Galaxy S24 i Xiaomi 14 będą piekielnie mocne, ale możesz na nich nie uruchomić ulubionych aplikacji
-
- 24.03.2023, godz. 10:28
Smartfony w 2024 roku będą zdecydowanie mocniejsze od telefonów z tego roku. Jednak zajdą też duże zmiany i nie pozwolą one otwierać wielu aplikacji.
Czekając na najnowsze flagowce nie oczekujemy tylko samych telefonów, ale też kolejnej generacji podzespołów, które będą je napędzać. Bez wątpienia najważniejszym z nich - swoistym sercem telefonu - jest procesor, który odpowiada za wszystkie funkcje obliczeniowe urządzenia. Dzięki najnowszemu przeciekowi dowiedzieliśmy się kilku nowych informacji na temat SoC, które napędzać będzie flagowce wszystkich największych firm w przyszłym roku. Nadchodzący Snapdragon 8 Gen 3 wprowadzi spore zmiany, ale też uniemożliwi korzystanie z niektórych aplikacji.
Według przecieków zaprezentowanych przez Kubę Wojciechowskiego, przyszłoroczny układ od Qualcomm ma się charakteryzować nietypowym układem rdzeni. Zostaną one połączone w konfiguracji 1+3+2+2. Oznacza to, że procesor będzie miał:
- Jeden najmocniejszy rdzeń Hunter ELP (Xn) Gold+
- Trzy mocne rdzenie Hunter (A7XX) Gold
- Dwa średnie rdzenie Hunter (A7XX) Titanium
- Dwa energooszczędne rdzenie (A5XX) Silver
According to my sources, the SoC will have the following CPU config:
— Kuba Wojciechowski :3 (@Za_Raczke) March 23, 2023
2x Arm codename Hayes (A5xx) "silver" cores
3x Arm codename Hunter (A7xx) "gold" cores
2x Arm codename Hunter (A7xx) "titanium" cores
1x Arm codename Hunter ELP (Xn) "gold+" core
W porównaniu do układów używanych teraz, wygląda na to, że Qualcomm chce zastosować mniej energooszczędnych rdzeni na rzecz mocniejszych rdzeni z serii A700 w dwóch konfiguracjach mocy.

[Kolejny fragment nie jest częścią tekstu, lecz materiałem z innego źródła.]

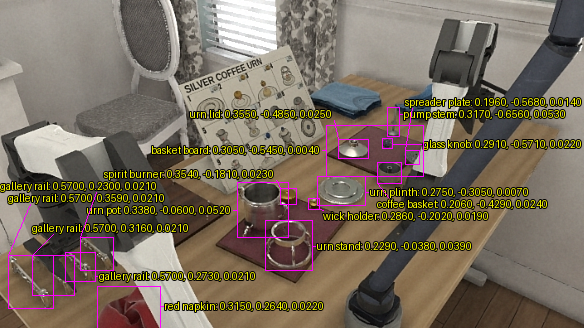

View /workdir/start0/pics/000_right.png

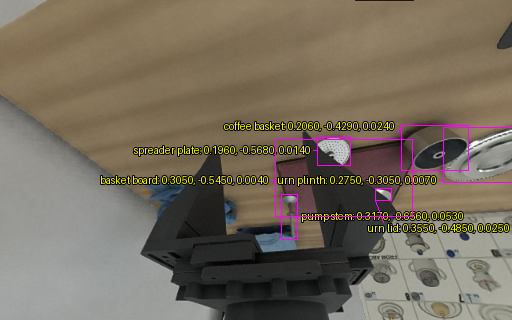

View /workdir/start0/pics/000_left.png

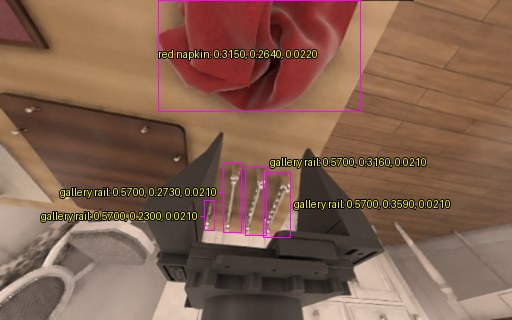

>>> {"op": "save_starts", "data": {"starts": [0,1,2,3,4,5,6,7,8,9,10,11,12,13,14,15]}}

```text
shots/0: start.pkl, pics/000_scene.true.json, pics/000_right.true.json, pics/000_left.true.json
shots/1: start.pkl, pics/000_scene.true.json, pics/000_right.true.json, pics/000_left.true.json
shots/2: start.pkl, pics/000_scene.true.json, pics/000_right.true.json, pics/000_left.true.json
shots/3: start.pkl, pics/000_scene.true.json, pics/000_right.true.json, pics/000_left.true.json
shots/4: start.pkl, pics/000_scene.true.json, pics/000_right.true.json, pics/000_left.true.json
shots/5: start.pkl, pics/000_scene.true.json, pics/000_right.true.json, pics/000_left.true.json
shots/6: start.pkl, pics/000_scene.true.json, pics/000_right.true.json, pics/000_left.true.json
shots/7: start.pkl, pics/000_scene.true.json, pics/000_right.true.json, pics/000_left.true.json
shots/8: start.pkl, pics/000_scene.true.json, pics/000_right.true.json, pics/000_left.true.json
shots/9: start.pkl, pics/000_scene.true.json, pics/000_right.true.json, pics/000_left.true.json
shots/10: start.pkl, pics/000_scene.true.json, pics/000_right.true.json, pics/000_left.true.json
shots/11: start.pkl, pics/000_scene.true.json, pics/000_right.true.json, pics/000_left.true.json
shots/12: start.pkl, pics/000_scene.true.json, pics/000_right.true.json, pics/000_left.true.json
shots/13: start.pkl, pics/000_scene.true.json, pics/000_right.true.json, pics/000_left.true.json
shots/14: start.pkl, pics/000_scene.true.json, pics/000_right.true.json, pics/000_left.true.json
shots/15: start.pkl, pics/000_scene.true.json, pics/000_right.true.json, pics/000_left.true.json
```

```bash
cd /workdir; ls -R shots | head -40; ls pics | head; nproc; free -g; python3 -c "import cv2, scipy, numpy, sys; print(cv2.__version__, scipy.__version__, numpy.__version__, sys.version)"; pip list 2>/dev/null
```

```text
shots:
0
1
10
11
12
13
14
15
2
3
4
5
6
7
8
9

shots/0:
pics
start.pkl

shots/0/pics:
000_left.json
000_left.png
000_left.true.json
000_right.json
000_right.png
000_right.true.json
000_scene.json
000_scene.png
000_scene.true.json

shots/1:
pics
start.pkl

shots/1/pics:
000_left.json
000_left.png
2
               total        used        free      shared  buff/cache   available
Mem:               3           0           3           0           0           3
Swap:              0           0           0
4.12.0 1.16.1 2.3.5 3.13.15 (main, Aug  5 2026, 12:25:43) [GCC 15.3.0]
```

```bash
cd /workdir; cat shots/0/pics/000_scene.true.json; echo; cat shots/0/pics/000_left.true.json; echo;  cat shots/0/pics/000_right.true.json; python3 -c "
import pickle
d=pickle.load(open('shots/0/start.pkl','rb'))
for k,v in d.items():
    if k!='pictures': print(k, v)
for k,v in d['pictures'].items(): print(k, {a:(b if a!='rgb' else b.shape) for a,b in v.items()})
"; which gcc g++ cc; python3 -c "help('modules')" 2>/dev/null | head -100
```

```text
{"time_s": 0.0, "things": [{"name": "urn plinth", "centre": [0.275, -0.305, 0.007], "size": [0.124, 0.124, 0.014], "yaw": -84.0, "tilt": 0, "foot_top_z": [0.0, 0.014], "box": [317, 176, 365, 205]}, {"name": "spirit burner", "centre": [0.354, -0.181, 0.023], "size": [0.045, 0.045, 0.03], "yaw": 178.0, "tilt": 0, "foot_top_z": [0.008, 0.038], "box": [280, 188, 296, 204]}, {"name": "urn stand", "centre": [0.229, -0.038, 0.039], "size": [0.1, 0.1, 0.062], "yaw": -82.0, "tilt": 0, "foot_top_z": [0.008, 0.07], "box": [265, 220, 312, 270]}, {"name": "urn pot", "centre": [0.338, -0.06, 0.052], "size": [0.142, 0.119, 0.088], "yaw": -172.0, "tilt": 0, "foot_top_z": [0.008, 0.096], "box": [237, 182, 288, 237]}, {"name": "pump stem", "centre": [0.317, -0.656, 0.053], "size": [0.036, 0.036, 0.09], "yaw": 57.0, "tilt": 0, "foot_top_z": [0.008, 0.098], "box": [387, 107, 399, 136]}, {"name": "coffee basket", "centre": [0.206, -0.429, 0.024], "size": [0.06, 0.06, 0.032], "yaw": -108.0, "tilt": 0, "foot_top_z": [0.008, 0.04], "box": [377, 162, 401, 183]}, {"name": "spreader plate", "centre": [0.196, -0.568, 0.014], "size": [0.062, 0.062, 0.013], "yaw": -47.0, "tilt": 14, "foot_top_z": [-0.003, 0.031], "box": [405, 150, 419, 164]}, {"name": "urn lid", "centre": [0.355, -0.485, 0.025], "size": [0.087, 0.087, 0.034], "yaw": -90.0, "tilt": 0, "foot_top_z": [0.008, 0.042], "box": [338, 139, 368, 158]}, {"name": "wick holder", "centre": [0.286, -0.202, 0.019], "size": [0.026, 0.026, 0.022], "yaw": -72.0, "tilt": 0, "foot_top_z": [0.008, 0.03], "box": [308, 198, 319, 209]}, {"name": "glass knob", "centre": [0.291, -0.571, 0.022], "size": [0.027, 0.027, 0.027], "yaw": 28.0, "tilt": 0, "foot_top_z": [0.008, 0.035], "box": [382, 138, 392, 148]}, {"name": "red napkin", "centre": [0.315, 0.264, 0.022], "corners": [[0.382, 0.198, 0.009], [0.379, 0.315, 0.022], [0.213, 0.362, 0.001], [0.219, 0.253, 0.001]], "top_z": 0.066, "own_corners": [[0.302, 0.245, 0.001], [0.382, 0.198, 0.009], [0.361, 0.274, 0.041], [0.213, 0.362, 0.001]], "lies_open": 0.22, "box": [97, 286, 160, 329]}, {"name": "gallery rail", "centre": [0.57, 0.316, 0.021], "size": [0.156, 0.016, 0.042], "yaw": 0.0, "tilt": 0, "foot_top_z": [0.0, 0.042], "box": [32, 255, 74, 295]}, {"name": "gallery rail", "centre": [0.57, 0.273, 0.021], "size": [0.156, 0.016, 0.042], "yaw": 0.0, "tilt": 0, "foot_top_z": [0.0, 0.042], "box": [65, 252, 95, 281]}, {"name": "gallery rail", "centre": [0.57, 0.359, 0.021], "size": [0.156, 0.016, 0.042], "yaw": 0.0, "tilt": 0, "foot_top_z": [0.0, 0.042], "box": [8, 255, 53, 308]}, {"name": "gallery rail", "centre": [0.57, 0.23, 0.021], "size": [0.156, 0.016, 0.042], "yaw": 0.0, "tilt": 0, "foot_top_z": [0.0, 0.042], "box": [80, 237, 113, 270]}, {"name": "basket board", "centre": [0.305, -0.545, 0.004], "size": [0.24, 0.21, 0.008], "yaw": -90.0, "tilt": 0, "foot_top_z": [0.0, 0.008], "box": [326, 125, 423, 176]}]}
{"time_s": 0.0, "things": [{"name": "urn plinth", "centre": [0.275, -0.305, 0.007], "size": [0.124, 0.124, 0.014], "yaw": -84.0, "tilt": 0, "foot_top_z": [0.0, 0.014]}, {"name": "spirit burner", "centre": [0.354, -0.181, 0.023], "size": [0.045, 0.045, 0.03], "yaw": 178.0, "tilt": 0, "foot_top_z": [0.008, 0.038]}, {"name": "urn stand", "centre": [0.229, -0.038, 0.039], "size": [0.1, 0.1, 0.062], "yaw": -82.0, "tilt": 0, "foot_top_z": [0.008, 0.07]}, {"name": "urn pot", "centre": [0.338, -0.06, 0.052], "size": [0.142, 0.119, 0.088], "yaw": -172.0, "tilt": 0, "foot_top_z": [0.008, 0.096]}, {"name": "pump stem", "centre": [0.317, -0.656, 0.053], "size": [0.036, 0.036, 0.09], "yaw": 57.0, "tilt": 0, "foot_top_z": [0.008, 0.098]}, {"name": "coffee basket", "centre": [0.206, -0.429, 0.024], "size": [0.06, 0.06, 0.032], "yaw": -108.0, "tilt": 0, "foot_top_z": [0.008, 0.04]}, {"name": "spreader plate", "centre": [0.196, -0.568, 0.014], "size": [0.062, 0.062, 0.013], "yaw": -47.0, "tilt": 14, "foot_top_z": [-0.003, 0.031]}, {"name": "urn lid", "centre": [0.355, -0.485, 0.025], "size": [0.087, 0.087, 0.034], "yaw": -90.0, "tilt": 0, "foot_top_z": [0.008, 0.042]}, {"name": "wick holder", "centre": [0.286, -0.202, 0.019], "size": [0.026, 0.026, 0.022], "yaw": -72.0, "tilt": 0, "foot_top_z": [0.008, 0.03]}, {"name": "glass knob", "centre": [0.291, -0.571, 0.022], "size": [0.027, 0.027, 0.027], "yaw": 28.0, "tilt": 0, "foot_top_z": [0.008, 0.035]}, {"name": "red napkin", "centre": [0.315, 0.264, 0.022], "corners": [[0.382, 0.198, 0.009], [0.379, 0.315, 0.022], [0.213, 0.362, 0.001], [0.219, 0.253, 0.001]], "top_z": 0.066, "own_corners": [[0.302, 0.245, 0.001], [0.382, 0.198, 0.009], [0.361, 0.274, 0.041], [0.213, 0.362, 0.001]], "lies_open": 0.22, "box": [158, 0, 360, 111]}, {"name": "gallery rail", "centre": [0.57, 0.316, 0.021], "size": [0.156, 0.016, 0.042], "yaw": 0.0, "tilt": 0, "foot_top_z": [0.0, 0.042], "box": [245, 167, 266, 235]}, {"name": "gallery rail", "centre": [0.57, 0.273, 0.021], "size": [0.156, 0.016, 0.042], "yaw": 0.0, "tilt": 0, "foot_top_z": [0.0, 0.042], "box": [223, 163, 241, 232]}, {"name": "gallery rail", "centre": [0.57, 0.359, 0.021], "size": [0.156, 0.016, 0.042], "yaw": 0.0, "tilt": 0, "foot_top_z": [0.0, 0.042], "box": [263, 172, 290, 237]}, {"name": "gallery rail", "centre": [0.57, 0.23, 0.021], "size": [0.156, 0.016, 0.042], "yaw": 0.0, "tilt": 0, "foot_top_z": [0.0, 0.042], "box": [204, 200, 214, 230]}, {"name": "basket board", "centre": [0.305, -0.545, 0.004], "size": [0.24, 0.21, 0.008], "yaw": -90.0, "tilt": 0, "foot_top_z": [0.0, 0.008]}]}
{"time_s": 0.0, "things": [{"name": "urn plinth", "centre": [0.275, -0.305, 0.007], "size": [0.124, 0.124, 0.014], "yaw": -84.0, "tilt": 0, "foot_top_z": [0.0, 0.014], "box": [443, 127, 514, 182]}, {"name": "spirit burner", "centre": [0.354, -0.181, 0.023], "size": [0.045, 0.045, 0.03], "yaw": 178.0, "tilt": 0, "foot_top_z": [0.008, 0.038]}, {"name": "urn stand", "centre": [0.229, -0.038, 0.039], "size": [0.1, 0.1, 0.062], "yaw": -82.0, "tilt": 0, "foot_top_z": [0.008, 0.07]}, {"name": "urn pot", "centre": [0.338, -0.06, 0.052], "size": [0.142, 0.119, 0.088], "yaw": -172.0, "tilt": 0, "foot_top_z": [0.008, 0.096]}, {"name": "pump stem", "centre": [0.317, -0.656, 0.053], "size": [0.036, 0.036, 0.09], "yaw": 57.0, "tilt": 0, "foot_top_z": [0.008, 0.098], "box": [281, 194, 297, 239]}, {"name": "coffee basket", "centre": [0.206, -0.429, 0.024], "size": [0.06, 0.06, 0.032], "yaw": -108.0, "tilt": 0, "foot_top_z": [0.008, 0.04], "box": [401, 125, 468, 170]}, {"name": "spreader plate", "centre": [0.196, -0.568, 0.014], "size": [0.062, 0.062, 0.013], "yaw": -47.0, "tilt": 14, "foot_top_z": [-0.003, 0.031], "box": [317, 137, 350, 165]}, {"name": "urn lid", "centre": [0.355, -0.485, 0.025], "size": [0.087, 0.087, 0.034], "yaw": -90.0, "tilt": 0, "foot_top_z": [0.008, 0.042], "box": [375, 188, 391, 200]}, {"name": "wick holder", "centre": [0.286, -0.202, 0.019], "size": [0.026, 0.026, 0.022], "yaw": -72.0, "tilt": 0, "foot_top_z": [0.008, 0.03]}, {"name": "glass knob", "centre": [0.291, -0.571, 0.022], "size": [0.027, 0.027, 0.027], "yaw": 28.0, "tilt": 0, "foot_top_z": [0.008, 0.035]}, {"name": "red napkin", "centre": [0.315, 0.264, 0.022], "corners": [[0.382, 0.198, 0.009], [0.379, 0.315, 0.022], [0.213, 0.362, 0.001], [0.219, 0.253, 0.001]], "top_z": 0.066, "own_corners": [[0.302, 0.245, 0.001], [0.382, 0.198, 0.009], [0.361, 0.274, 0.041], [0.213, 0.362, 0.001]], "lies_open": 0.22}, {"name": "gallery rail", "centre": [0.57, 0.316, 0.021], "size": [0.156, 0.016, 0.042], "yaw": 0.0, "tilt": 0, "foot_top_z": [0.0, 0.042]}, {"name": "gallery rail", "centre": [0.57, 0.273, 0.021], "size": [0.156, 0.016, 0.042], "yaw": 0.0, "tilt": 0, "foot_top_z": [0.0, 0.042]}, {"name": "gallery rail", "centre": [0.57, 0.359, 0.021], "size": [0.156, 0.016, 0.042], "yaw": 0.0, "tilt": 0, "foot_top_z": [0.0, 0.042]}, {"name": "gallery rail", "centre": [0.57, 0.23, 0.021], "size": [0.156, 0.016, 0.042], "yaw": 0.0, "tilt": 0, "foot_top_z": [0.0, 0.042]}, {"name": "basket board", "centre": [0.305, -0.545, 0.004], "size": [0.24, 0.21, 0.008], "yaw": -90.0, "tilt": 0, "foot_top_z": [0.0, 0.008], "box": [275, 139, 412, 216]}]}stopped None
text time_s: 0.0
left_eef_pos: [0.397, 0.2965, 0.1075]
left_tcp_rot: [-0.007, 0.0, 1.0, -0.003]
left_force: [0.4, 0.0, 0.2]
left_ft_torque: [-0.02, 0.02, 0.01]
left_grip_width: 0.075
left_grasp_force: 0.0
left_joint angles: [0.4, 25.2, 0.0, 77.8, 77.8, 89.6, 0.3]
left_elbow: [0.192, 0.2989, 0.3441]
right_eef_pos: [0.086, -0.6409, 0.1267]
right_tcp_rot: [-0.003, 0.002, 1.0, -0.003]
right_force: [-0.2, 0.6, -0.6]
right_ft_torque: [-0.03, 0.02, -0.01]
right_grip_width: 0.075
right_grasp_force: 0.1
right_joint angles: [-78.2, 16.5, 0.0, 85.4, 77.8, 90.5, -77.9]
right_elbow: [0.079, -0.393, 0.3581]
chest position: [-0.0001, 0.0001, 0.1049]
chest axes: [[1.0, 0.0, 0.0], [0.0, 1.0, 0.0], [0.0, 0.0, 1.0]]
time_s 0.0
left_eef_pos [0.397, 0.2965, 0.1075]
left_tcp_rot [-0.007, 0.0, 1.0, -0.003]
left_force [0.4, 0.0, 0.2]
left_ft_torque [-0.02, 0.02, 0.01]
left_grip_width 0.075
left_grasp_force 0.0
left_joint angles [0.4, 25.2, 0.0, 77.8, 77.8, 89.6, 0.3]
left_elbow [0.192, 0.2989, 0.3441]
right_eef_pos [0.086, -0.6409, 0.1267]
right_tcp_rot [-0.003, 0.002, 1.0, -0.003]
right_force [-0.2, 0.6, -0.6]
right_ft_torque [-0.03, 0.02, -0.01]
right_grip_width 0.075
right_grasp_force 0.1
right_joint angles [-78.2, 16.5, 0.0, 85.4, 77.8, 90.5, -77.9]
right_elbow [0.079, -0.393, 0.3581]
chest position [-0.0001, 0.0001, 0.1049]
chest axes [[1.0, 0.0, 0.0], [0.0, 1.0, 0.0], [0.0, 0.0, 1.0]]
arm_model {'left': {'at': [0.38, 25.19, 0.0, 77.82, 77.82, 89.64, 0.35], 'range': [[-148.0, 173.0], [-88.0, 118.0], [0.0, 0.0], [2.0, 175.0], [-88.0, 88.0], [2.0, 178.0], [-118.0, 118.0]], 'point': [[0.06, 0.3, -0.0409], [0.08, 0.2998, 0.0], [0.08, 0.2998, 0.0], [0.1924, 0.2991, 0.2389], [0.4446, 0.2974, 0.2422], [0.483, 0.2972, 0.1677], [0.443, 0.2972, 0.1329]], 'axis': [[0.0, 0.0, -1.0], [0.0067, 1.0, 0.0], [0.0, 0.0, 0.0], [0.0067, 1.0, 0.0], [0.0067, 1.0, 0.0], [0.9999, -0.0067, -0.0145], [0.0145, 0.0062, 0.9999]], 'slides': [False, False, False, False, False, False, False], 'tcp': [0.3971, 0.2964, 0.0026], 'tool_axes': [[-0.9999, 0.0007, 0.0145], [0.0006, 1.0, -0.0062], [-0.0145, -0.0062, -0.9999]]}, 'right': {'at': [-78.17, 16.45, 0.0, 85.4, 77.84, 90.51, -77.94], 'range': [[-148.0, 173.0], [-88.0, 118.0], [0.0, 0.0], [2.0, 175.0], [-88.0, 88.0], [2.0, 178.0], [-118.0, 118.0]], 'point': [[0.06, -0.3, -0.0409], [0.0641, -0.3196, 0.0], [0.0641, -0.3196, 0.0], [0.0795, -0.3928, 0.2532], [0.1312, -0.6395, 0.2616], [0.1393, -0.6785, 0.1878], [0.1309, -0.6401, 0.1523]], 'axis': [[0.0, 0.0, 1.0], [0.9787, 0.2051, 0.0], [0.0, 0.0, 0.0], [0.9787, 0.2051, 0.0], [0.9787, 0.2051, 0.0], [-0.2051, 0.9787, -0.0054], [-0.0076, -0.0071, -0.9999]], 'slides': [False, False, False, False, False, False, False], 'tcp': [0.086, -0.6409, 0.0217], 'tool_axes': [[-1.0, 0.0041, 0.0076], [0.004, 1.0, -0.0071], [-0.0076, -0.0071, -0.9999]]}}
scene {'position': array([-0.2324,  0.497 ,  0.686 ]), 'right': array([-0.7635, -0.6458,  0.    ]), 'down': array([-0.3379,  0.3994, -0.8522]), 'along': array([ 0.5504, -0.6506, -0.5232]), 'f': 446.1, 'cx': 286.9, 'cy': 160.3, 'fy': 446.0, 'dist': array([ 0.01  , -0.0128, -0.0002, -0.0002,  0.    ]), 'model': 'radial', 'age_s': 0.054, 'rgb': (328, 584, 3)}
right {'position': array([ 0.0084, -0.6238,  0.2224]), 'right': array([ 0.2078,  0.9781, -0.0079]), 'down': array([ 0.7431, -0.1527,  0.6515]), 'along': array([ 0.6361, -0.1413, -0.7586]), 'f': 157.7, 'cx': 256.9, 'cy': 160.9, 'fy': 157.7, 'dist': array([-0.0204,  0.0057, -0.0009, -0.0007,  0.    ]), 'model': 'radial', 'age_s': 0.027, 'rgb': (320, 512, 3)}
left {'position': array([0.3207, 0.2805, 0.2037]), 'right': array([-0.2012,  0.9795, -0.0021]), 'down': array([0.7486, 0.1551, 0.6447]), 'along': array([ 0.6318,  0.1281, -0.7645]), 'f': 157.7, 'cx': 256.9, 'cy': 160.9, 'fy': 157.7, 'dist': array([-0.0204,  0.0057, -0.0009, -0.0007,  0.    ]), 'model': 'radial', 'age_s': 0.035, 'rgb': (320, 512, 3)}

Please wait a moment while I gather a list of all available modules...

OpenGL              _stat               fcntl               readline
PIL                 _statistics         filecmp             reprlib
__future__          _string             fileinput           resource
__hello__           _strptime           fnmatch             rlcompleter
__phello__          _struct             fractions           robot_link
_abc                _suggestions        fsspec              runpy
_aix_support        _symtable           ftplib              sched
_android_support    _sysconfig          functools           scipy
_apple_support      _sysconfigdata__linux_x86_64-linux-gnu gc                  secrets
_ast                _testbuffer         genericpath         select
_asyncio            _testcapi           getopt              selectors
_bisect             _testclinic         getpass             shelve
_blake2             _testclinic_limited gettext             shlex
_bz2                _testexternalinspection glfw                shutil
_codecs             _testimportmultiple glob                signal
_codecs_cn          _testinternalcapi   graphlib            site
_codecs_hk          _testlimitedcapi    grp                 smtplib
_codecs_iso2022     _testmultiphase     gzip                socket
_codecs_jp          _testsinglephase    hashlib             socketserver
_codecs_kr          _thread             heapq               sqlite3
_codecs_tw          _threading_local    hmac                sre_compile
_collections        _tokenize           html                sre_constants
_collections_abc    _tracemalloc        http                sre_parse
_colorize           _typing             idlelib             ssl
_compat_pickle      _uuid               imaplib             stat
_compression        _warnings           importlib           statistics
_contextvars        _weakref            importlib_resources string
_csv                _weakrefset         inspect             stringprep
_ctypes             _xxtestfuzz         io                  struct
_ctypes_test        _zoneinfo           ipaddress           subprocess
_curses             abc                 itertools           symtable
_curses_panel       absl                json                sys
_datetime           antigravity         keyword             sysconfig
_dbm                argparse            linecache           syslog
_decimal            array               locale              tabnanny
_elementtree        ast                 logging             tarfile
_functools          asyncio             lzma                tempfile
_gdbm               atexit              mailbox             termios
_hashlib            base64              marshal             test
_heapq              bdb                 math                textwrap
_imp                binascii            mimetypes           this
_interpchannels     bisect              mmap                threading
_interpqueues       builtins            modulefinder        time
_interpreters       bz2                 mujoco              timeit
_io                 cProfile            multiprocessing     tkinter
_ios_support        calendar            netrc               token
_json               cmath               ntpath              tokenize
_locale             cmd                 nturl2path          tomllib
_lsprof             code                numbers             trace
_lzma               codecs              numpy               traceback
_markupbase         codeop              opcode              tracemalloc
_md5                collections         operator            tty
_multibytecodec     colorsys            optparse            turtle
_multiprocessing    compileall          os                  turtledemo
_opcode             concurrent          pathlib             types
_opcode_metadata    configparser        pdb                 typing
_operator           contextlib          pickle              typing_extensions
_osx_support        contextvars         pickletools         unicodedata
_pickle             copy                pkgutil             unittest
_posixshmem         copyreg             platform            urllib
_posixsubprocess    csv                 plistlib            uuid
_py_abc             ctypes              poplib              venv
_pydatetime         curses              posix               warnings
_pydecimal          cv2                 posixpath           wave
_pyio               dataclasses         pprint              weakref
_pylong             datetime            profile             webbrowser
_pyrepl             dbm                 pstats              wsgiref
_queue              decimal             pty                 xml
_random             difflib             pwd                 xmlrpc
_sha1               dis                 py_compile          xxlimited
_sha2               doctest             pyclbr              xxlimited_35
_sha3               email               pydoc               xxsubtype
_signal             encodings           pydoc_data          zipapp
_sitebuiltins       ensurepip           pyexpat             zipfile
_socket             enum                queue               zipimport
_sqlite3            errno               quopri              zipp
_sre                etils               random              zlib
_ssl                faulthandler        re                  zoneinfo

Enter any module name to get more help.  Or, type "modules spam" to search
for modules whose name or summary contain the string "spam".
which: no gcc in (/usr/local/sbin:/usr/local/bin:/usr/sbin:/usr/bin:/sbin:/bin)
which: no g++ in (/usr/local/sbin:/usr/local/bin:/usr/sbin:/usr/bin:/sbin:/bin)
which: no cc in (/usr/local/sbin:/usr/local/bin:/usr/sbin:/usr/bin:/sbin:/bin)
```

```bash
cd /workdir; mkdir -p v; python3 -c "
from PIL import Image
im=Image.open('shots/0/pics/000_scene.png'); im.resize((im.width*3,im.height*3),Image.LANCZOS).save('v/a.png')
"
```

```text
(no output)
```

Dzięki temu możliwości multitaskingu telefonów z tym czipem powinny zostać znacząco zmniejszone, a dzięki mocniejszym rdzeniom energooszczędnym jednocześnie nie powinniśmy odczuć zmian w prędkości wykonywania podstawowych zadań wykorzystujących najsłabsze rdzenie, nawet pomimo ich mniejszej liczby. Nowe układy zostaną też wyposażone w nową wersję układu graficznego Adreno 750, którego taktowanie powinno sięgnąć 770 MHz.
Zobacz również:
- Spory problem z Samsungami Galaxy S23, S23 Plus. Chodzi o aparaty
- Chcesz kupić Samsunga Galaxy A54? Oto najlepsze i najgorsze zmiany w nowym średniaku
- Kiedyś słaba kopia, teraz świetny wybór. Oto dlaczego MIUI jest nakładką na Androida dla Ciebie
Jak widać, najnowszy procesor od Qualcomma ma wykorzystać nie tylko nowy układ rdzeni, ale też zupełnie nowe rdzenie. Będzie się to wiązało nie tylko ze zwiększoną wydajnością, ale też z jednym skutkiem ubocznym. ARM, firma produkująca rdzenie wykorzystywane w procesorach Snapdragon, nie wyposaża już swoich nowych projektów we wsparcie dla instrukcji 32-bitowych. Oznacza to, że Qualcomm Snapdragon 8 Gen 3 nie będzie już wspierał aplikacji napisanych w 32-bitowej architekturze.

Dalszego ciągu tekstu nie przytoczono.